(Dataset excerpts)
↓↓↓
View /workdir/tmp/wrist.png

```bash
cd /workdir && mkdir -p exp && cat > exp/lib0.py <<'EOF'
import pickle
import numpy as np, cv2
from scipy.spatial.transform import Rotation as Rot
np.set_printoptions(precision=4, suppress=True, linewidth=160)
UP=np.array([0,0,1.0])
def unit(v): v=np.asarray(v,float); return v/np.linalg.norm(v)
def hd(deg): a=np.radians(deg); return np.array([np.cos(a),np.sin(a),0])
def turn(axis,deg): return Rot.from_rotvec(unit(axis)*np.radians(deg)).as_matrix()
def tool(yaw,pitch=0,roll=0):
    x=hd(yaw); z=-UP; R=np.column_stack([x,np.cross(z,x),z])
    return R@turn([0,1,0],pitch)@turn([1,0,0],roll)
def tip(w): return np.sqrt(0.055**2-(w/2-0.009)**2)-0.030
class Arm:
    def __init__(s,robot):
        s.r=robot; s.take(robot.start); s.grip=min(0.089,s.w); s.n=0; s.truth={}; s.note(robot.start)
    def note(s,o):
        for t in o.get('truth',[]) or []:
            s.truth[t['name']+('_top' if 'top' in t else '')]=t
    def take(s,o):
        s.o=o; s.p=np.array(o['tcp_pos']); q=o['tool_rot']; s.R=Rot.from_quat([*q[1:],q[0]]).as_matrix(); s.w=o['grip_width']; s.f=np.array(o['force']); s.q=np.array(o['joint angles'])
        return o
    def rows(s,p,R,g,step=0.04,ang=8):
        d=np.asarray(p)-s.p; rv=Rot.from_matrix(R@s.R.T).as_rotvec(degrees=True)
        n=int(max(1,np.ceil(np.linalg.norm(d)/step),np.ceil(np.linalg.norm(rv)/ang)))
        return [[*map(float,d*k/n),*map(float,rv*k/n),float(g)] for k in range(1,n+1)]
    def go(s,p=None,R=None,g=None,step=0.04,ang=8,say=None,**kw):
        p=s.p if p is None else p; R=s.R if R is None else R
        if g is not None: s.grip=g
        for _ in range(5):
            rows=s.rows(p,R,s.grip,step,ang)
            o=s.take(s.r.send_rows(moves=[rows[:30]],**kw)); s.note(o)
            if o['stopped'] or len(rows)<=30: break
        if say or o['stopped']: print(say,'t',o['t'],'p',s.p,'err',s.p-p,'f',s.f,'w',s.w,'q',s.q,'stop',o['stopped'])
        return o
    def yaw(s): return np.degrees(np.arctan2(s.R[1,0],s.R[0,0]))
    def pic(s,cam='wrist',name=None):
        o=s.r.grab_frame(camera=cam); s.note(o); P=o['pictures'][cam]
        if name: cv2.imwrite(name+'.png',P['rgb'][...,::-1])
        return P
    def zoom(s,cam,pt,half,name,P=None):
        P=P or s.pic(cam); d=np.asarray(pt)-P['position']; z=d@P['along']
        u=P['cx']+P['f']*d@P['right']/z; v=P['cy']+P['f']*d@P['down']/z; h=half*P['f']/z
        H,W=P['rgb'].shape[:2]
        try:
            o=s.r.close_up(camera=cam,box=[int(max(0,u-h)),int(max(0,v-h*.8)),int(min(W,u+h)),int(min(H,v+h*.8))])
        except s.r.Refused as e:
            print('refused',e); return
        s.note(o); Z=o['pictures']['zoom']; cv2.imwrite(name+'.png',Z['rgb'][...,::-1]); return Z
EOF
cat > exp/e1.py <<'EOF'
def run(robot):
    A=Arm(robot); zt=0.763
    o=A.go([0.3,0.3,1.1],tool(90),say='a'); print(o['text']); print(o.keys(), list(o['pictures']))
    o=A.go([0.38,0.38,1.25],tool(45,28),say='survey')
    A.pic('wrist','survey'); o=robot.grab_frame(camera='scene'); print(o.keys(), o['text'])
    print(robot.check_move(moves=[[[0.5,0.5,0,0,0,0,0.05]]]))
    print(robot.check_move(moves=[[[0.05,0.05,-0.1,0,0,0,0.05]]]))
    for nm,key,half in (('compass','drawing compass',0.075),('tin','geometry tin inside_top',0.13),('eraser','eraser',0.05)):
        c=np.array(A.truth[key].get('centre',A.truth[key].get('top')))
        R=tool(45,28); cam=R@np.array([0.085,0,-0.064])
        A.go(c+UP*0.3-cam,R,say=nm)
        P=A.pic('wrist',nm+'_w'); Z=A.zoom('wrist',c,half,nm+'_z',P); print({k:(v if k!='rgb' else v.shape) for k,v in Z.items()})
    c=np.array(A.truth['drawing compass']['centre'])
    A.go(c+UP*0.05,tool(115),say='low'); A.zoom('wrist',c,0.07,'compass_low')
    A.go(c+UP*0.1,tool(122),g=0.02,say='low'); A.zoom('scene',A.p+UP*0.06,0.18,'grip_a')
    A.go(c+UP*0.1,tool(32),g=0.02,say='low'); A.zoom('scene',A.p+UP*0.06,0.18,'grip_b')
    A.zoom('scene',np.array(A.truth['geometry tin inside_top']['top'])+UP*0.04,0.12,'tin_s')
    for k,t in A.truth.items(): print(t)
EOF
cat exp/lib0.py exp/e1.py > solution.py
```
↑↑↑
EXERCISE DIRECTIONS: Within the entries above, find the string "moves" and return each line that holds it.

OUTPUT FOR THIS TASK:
            o=s.take(s.r.send_rows(moves=[rows[:30]],**kw)); s.note(o)
    print(robot.check_move(moves=[[[0.5,0.5,0,0,0,0,0.05]]]))
    print(robot.check_move(moves=[[[0.05,0.05,-0.1,0,0,0,0.05]]]))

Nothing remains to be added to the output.